Motivation

What is It and Why do We Need It?

For many years, some of us in programming languages and software engineering have been concerned by the insufficient respect paid to the artifacts that back papers. We find it especially ironic that areas that are so centered on software, models, and specifications would not want to evaluate them as part of the paper review process, as well as archive them with the final paper. Not examining artifacts enables everything from mere sloppiness to, in extreme cases, dishonesty. More subtly, it also imposes a subtle penalty on people who take the trouble to vigorously implement and test their ideas.

In 2011, Andreas Zeller, the program chair for ESEC/FSE, decided to institute a committee to address this problem. Andreas asked Carlo Ghezzi and Shriram Krishnamurthi to run this process.
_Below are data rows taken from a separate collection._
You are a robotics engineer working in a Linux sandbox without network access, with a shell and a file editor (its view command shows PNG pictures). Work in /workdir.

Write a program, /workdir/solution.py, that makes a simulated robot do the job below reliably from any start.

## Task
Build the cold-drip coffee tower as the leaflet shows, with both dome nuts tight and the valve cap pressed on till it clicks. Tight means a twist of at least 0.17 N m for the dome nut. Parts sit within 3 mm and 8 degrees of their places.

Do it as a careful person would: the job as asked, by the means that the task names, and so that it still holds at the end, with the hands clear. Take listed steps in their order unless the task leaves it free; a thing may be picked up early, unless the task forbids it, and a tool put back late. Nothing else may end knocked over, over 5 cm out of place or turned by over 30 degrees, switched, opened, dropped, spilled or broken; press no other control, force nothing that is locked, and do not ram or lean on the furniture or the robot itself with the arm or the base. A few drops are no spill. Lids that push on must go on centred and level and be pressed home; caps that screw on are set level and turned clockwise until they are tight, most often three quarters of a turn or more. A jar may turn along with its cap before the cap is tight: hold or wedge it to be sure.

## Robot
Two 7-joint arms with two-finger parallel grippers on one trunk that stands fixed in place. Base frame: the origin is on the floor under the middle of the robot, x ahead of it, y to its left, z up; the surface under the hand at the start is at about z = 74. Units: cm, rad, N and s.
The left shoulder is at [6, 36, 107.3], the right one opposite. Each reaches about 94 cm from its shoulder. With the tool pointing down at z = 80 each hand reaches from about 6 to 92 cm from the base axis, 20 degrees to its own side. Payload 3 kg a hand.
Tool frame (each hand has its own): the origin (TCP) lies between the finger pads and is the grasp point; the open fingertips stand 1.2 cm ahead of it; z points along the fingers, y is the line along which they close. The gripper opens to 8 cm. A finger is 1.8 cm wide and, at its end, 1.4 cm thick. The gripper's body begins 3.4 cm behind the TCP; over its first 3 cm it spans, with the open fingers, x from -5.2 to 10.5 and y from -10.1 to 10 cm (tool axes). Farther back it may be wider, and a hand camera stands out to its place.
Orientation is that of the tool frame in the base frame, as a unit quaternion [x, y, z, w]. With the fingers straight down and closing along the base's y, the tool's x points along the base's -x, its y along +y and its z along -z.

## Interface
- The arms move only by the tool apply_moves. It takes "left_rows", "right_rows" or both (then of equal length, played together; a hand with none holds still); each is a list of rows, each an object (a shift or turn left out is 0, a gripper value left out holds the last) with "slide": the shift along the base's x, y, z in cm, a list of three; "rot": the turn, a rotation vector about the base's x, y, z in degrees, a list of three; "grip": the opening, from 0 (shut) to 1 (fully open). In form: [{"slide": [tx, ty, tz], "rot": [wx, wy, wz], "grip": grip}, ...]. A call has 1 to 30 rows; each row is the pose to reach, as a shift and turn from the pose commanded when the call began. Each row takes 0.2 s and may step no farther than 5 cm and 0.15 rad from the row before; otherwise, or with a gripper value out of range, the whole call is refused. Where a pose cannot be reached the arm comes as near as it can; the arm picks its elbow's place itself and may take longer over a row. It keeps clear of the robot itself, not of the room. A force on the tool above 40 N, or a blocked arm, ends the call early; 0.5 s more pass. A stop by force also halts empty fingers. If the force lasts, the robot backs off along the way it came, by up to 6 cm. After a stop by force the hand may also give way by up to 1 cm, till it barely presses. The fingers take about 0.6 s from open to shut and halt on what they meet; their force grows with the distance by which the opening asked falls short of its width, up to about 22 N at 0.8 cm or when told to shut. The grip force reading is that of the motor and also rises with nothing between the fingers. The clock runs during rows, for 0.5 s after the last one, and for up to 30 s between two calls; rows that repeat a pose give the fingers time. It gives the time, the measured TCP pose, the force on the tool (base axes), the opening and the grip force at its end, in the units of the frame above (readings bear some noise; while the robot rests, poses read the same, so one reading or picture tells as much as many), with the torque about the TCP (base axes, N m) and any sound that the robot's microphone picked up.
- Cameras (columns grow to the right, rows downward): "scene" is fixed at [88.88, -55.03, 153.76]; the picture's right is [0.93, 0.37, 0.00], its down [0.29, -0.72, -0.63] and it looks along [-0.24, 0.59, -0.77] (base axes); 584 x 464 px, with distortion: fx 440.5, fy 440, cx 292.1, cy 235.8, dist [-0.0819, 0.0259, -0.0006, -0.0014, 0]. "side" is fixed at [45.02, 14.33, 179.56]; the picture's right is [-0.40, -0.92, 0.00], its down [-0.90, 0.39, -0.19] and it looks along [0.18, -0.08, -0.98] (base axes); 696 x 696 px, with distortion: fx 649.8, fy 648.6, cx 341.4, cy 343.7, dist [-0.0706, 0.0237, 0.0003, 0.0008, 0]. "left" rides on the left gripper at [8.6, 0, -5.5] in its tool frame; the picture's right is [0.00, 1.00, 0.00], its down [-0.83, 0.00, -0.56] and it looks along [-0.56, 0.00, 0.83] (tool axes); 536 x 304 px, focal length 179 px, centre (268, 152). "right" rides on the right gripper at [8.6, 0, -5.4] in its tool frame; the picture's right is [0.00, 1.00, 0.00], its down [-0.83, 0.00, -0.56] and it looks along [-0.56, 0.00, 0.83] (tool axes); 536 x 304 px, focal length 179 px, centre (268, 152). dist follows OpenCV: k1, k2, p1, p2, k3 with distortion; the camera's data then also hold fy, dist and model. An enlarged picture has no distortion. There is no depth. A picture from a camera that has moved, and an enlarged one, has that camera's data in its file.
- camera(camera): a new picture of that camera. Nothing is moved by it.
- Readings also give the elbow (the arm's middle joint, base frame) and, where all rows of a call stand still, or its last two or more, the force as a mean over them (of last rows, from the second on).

An aside on naming. Shriram had long wanted to create such a committee and call it the “Program Committee” (ha, ha). However, not only is that name taken, we also wanted to be open-minded to all sorts of artifacts that are not programs (not only models but also data sets, etc.). We therefore called this the Artifact Evaluation Committee (AEC). We hoped that someone would come up with a better name for this eventually, but that has yet to happen while this name seems to be increasingly entrenched.

Design Criteria

For several months before the deadline, Carlo and Shriram consulted with several software engineering community leaders about the wisdom of having an AEC. Most responded positively; a few were tepid; a small number were negative and gave constructive feedback. Here are some of the most prominent issues that people raised:

It became clear that there was a strong desire to be conservative in the design of this process, at least initially. They therefore decided that, in addition to treating artifacts with the same confidentiality rules as papers (as we had always intended), artifacts did not need to be made public: it was sufficient if only the AEC saw them. (Obviously, they encouraged authors to upload them to the supplement section of the ACM DL and/or make them public on their own sites.)

They also made two especially important decisions:

  1. They erected a Chinese Wall between the paper and artifact evaluation processes: that is, the outcome of artifact evaluation would have no bearing at all on the paper's decision. The simplest way to assure the public of this was via temporal ordering: that is, artifact submission and evaluation began only after paper decisions had been published. Confident authors could, of course, provide artifact links in their papers, as some already do, but they were not required to do so.
  2. The outcome of artifact evaluation for individual papers would be reported by the authors, who had a choice of suppressing this information in case of a negative review.

These decisions seemed to reassure several people that the process would truly be a conservative extension of current review mechanisms, and would not adversely affect the conference. These design elements have persisted through several runnings of the AEC for numerous conferences, but they should be understood in their historical context—as a means of addressing the desire for a strictly conservative extension to existing processes—than as driven by wanting particular outcomes for artifacts.